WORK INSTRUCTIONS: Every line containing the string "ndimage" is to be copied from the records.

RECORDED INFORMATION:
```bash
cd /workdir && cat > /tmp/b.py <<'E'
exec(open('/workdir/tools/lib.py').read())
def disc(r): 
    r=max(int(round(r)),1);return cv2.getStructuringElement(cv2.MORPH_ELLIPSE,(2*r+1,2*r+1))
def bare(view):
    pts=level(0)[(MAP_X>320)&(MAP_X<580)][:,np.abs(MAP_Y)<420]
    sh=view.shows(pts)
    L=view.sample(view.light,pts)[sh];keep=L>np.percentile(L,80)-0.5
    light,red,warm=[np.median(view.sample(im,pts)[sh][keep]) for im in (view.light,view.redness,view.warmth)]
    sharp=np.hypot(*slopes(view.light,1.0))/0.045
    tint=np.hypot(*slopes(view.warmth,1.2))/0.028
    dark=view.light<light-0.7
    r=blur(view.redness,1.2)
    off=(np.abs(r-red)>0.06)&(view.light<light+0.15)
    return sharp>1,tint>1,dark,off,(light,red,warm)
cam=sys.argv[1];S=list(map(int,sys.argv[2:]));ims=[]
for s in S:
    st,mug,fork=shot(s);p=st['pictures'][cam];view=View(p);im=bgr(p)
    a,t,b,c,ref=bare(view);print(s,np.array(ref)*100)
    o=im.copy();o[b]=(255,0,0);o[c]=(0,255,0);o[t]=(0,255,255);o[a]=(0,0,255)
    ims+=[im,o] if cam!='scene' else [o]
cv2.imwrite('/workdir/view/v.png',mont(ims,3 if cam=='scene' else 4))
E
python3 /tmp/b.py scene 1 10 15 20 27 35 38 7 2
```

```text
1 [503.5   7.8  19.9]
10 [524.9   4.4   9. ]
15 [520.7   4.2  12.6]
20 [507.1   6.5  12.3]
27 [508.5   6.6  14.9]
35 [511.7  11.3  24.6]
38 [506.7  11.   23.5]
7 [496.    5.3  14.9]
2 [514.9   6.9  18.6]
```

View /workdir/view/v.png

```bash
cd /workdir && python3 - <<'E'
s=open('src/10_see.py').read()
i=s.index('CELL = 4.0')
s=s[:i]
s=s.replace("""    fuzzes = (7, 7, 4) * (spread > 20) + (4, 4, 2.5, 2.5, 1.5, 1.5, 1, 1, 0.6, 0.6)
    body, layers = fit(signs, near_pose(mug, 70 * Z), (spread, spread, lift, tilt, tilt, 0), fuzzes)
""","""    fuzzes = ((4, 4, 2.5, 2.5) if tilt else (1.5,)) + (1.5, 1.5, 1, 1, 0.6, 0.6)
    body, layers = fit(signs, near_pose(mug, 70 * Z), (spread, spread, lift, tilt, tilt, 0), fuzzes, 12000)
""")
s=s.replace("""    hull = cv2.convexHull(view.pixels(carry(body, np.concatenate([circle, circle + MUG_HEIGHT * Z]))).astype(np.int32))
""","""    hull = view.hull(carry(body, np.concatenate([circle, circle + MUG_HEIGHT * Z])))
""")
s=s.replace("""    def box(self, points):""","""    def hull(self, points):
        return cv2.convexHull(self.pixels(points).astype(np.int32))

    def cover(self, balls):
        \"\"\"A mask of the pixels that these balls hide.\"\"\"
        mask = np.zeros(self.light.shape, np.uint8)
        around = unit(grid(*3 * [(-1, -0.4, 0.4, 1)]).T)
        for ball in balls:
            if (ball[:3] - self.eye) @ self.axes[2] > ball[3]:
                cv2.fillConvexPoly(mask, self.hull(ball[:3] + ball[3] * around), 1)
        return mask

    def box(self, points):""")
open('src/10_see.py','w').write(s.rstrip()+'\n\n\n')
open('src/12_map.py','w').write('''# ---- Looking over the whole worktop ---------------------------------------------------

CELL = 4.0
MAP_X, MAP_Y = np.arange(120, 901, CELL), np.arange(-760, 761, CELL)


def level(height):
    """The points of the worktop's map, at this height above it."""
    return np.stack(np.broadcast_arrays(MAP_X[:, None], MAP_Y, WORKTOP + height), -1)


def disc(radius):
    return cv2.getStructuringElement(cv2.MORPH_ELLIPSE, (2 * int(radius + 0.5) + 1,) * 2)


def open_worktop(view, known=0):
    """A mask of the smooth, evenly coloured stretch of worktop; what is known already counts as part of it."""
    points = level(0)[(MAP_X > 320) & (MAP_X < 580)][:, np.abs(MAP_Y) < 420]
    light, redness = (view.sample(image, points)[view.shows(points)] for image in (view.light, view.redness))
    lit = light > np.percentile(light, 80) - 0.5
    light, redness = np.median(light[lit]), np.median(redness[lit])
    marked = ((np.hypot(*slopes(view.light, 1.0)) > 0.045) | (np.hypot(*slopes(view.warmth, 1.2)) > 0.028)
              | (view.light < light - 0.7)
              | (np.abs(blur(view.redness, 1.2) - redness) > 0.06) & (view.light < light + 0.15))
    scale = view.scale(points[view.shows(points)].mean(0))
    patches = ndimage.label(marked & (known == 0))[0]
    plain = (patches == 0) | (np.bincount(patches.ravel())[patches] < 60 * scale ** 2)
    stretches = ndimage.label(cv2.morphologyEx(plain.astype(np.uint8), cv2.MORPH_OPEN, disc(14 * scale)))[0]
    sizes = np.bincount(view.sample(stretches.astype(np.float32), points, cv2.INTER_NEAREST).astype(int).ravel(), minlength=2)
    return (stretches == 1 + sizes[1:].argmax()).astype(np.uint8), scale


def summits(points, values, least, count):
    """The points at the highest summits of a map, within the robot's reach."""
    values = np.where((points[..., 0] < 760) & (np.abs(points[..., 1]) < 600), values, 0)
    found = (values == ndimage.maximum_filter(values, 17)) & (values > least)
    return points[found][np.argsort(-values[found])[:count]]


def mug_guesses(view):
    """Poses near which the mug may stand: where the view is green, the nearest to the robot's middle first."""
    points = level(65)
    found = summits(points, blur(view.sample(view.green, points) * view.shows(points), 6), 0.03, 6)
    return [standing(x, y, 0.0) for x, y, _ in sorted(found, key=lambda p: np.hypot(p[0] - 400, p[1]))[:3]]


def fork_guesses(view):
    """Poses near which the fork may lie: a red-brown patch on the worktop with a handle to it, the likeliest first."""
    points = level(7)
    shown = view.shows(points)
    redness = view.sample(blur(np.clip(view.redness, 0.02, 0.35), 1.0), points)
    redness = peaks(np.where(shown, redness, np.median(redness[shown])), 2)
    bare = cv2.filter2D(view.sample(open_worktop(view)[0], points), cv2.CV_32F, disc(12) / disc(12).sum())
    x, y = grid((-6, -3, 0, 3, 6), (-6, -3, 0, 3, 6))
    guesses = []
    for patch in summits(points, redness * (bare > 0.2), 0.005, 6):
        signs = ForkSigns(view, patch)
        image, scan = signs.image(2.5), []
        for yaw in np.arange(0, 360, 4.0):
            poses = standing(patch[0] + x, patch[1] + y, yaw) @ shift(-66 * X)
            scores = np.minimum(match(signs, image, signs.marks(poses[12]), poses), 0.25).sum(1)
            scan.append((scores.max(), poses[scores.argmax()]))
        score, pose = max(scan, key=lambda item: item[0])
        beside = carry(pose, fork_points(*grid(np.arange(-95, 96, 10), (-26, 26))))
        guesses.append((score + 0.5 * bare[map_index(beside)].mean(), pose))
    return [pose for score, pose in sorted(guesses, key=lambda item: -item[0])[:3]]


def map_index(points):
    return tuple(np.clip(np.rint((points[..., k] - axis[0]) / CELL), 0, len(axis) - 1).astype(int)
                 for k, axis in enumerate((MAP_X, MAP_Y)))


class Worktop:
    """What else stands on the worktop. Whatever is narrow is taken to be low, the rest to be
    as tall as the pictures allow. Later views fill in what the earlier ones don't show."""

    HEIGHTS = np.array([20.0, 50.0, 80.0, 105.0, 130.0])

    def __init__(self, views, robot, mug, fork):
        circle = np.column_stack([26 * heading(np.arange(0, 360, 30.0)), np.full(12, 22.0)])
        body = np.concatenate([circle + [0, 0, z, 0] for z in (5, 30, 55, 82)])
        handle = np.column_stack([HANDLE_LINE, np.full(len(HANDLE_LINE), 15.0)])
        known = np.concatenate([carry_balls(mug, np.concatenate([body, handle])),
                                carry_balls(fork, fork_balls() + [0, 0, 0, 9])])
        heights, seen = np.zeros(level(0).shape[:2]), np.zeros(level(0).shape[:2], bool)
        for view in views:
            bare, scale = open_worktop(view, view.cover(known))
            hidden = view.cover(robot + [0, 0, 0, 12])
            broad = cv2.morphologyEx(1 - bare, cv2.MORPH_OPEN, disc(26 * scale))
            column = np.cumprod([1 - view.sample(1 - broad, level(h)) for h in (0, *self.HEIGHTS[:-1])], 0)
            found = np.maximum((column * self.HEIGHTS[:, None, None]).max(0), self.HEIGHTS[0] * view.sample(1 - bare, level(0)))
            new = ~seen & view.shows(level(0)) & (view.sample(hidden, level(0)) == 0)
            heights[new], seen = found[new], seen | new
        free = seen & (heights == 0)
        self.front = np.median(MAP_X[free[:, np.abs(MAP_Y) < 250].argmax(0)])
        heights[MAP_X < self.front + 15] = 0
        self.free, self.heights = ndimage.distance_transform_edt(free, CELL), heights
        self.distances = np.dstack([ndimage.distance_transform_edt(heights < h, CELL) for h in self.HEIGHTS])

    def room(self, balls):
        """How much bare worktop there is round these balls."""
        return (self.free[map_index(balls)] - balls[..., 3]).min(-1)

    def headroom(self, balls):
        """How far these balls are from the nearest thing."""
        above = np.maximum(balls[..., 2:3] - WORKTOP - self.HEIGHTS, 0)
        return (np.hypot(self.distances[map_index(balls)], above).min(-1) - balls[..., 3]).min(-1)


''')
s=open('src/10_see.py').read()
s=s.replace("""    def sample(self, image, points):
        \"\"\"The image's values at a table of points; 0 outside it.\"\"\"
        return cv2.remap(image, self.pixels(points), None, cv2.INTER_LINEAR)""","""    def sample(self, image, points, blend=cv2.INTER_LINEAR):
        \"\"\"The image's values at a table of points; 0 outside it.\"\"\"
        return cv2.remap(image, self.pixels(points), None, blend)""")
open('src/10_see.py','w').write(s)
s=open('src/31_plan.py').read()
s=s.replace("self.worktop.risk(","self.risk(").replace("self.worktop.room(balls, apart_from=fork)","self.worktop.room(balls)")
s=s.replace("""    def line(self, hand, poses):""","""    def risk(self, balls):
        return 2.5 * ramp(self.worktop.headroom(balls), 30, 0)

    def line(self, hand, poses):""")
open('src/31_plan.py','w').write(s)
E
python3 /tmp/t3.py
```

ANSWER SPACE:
    patches = ndimage.label(marked & (known == 0))[0]
    stretches = ndimage.label(cv2.morphologyEx(plain.astype(np.uint8), cv2.MORPH_OPEN, disc(14 * scale)))[0]
    found = (values == ndimage.maximum_filter(values, 17)) & (values > least)
        self.free, self.heights = ndimage.distance_transform_edt(free, CELL), heights
        self.distances = np.dstack([ndimage.distance_transform_edt(heights < h, CELL) for h in self.HEIGHTS])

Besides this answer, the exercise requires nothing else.